Семнадцать французских и два английских врача, английский посол и около ста зрителей присутствовали при вскрытии. И, хотя вердикт эскулапов был однозначен: «Смерть от холерной болезни, вызванной подогревом желчи», мало кого это убедило. Тем более что после кончины особы голубой крови по неизвестным причинам в «нежной Франции» начало умирать при подозрительных обстоятельствах множество людей, в том числе – и заметных. Заговорили о возникновении целого общества магов и колдуний, об изготовлении большого количества ядов, которые парижане, по своей страсти во всем видеть, прежде всего, смешную сторону, назвали «порошком наследования».
И в самом деле: Великий век помимо нескончаемых войн был пронизан придворными скандалами и великосветскими изменами, сведением счетов в супружеских парах голубой крови и громкими разорениями аристократов-игроков… Если прибавить к этому и активность проповедников-сатанистов, множащих своих адептов, отказавшихся от христианской веры, можно понять, почему яды сделались серьезной проблемой для французского государства. Это вынудило Людовика XIV провести в обстановке секретности переговоры с монархами Испании и Англии для достижения договоренности – прообраза международных конвенций и коалиций будущего – об отказе отравителям в убежище в случае их бегства в другую страну.
Но вернемся, как считали многие, к убийству Мадам – так во Франции, не только при дворе, называли герцогиню Орлеанскую, жену брата короля. В злодеянии заподозрили, учитывая болезненный интерес Филиппа Орлеанского к мужчинам, его недавнего фаворита шевалье де Лоррена, который мог затаить злобу на Генриетту Английскую после того, как она добилась от короля и от мужа его высылки за границу. Домыслы… Впрочем, отсутствие прямых доказательств против шевалье ничуть не способствовало устранению подозрений о причастности высшего света королевства к участившимся в нем отравлениям.

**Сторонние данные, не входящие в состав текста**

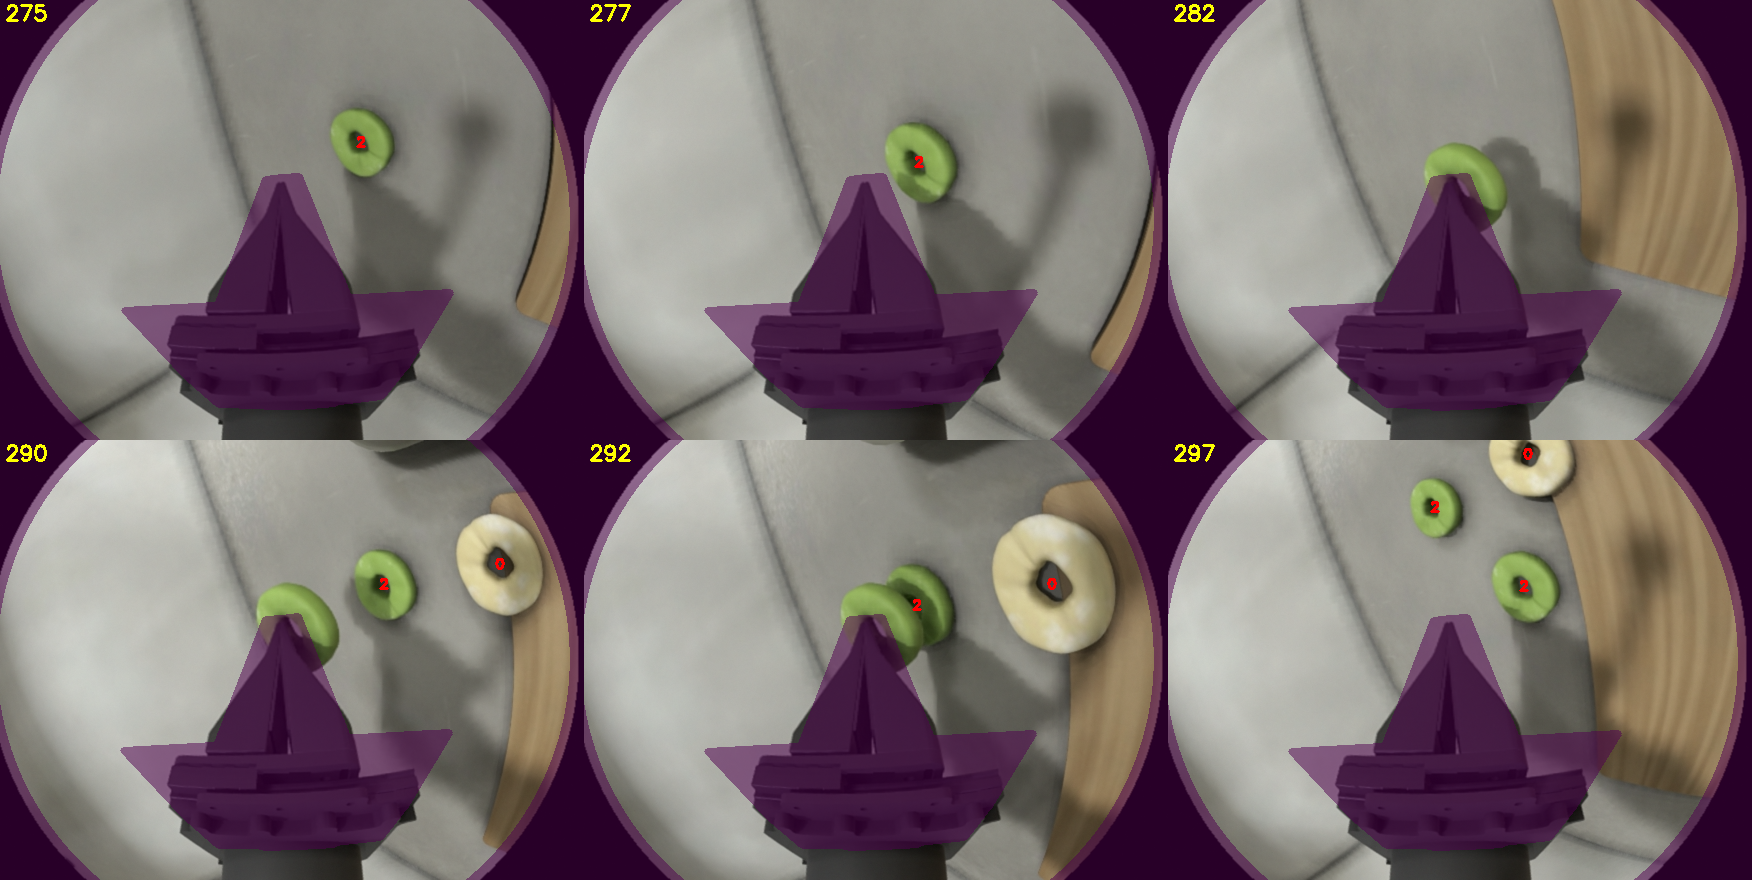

В 1673 году скончался при не выясненных до конца обстоятельствах граф Эжен-Морис де Суассон. Ему исполнилось тридцать восемь, и он был полон здоровья и задора, как галльский петушок. Подозрение пало на жену графа Олимпию Манчини. Племянница кардинала Мазарини, первого министра двора, эта импозантная дама некогда считалась любовницей Людовика XIV, от которого у нее даже был сын, родившийся вполне доношенным через шесть месяцев после свадьбы с графом де Суассоном. Обладательница поистине южного темперамента, Олимпия – с одной стороны – никак не хотела смириться с отставкой у любвеобильного короля, который предпочитал более молодых фавориток, а с другой – откровенно тяготилась браком с графом, женившимся на ней по приказу монарха.

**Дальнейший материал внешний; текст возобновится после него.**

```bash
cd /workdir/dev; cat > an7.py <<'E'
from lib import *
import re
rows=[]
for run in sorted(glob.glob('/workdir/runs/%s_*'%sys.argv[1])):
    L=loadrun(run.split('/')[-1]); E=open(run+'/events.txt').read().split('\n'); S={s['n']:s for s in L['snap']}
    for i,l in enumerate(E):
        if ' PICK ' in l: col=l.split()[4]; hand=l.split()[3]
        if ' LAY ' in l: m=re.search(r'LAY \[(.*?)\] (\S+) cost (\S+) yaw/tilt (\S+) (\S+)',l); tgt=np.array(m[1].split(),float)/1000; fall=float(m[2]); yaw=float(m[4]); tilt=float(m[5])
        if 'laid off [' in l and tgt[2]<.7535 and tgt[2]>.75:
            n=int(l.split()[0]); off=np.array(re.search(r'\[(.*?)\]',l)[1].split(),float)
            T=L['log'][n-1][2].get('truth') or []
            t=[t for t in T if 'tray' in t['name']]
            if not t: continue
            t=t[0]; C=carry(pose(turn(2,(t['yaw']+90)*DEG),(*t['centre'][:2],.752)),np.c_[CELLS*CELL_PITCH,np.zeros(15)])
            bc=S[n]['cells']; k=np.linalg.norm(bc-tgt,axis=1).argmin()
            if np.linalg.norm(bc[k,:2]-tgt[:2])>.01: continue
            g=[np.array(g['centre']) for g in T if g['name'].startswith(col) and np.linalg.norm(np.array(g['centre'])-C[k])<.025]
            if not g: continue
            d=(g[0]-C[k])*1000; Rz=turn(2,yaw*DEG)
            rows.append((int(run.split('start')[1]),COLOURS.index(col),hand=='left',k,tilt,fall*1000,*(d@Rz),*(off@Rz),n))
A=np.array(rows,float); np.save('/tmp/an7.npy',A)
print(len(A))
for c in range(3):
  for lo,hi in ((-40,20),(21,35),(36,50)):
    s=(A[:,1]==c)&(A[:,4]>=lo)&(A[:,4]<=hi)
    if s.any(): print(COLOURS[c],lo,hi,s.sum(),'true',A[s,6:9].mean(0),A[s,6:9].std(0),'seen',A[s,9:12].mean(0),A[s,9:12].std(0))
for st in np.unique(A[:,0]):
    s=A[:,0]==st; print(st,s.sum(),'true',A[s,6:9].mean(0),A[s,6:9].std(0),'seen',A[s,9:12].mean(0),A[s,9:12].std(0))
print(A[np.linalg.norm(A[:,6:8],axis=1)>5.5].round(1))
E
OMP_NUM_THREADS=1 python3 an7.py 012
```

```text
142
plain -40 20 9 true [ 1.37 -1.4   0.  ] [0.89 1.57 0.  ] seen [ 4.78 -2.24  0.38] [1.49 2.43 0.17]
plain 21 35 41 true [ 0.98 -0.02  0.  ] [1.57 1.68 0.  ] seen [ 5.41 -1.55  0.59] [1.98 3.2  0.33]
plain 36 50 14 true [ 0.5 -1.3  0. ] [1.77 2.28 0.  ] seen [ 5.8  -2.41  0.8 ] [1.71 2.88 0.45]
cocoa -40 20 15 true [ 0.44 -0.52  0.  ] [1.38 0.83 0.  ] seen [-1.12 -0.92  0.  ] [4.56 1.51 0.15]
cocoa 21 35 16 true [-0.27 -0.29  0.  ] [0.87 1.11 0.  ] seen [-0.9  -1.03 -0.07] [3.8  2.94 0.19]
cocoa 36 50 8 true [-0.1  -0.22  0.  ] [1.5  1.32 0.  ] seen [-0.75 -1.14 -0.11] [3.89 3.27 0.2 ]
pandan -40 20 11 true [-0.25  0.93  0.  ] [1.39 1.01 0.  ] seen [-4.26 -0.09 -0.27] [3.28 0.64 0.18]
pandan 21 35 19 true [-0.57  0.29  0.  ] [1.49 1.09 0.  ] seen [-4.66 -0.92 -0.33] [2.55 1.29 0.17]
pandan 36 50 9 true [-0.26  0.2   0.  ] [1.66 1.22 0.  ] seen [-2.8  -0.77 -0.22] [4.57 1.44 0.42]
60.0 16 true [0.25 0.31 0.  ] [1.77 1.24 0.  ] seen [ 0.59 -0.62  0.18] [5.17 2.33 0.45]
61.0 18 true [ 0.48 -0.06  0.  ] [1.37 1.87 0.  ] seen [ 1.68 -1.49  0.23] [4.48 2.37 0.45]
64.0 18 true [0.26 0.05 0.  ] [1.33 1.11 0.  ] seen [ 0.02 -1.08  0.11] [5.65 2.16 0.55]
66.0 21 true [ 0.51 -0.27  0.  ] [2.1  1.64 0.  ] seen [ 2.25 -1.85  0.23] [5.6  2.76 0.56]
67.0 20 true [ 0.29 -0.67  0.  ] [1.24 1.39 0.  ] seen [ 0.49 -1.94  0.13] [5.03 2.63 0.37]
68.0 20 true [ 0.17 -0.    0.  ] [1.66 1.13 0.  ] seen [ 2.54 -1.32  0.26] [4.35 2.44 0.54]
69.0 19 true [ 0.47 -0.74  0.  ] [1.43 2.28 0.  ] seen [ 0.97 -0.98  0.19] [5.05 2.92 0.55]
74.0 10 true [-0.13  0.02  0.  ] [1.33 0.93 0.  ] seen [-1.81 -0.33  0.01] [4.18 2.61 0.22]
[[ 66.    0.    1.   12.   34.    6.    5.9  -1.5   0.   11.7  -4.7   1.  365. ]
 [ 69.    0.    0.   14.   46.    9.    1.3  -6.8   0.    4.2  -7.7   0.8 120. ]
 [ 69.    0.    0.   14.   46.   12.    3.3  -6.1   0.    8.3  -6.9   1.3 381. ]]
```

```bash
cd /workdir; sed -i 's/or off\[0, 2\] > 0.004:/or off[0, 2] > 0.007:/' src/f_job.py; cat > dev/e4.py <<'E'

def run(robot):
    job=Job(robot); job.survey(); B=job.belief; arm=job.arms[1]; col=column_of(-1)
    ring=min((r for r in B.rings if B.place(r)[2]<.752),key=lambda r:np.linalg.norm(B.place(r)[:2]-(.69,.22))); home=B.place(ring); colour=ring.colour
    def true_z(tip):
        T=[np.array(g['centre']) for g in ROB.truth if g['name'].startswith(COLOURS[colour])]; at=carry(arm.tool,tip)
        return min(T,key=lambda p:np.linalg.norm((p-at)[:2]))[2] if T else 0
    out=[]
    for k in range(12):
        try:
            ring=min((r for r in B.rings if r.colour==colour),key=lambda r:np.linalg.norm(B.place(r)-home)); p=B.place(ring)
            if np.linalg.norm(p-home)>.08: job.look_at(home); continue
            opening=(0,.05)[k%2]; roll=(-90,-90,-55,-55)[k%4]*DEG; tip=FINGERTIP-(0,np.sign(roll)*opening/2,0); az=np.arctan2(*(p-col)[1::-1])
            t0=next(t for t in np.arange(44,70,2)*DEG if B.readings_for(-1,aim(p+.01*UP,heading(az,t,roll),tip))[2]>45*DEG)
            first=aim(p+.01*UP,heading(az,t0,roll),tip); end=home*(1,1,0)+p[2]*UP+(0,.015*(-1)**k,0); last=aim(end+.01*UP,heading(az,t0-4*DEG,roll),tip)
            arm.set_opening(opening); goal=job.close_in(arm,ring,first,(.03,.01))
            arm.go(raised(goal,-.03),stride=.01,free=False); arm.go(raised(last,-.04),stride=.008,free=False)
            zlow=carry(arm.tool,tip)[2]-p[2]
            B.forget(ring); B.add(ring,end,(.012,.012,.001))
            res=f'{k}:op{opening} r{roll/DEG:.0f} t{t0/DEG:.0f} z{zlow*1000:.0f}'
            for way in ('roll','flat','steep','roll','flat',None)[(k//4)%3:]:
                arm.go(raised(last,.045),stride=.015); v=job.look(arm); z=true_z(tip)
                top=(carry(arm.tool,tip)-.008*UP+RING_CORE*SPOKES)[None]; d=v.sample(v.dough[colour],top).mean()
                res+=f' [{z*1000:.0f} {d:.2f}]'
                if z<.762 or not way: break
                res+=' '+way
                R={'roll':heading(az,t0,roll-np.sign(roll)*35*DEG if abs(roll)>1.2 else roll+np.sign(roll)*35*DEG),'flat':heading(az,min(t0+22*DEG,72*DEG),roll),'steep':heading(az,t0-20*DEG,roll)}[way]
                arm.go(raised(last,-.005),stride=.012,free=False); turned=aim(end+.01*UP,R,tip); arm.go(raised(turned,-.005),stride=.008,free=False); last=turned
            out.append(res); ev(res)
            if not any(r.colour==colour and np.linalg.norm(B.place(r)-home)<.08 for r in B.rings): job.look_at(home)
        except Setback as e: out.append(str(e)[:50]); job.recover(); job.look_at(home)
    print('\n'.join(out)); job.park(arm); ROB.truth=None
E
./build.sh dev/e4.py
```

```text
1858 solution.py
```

Впрочем, убедительных улик против итальянки тогда не было. Если бы не одно не очень заметное и тем не менее существенное «но». Дело в том, что племянница Мазарини втихую увлекалась черной магией. Дружила с шевалье де Ванненом, алхимиком-любителем, колдовавшим на внутренностях только что убитого спаниеля, и посещала некую Ла Вуазен, даму приятную во всех отношениях, но открыто занимающуюся ведьмачеством. Кроме того, одновременно со смертью графа де Суассона пролился свет на такие преступления, каких ранее не видывали даже в Париже. На череду отравлений, как две капли воды похожих по их смертельным приметам на безвременную кончину супруга Олимпии Манчини.
…Яд не оставлял следов. Он убивал и будучи растворенным в воде или в вине, и как порошок: достаточно было насыпать эту белоснежную субстанцию в белье, в одежду или в постель, чтобы покончить с жертвой. Можно было и запечь с ним хлеб, это тоже действовало. По слухам, порошок состоял из матового стекла, «свинцового сахара», мышьяка и порошкообразной версии «аква Тофана». Смесь была настолько забористой, что довольно было лишь один раз вдохнуть, втянуть в себя порошок, чтобы мгновенно отдать концы.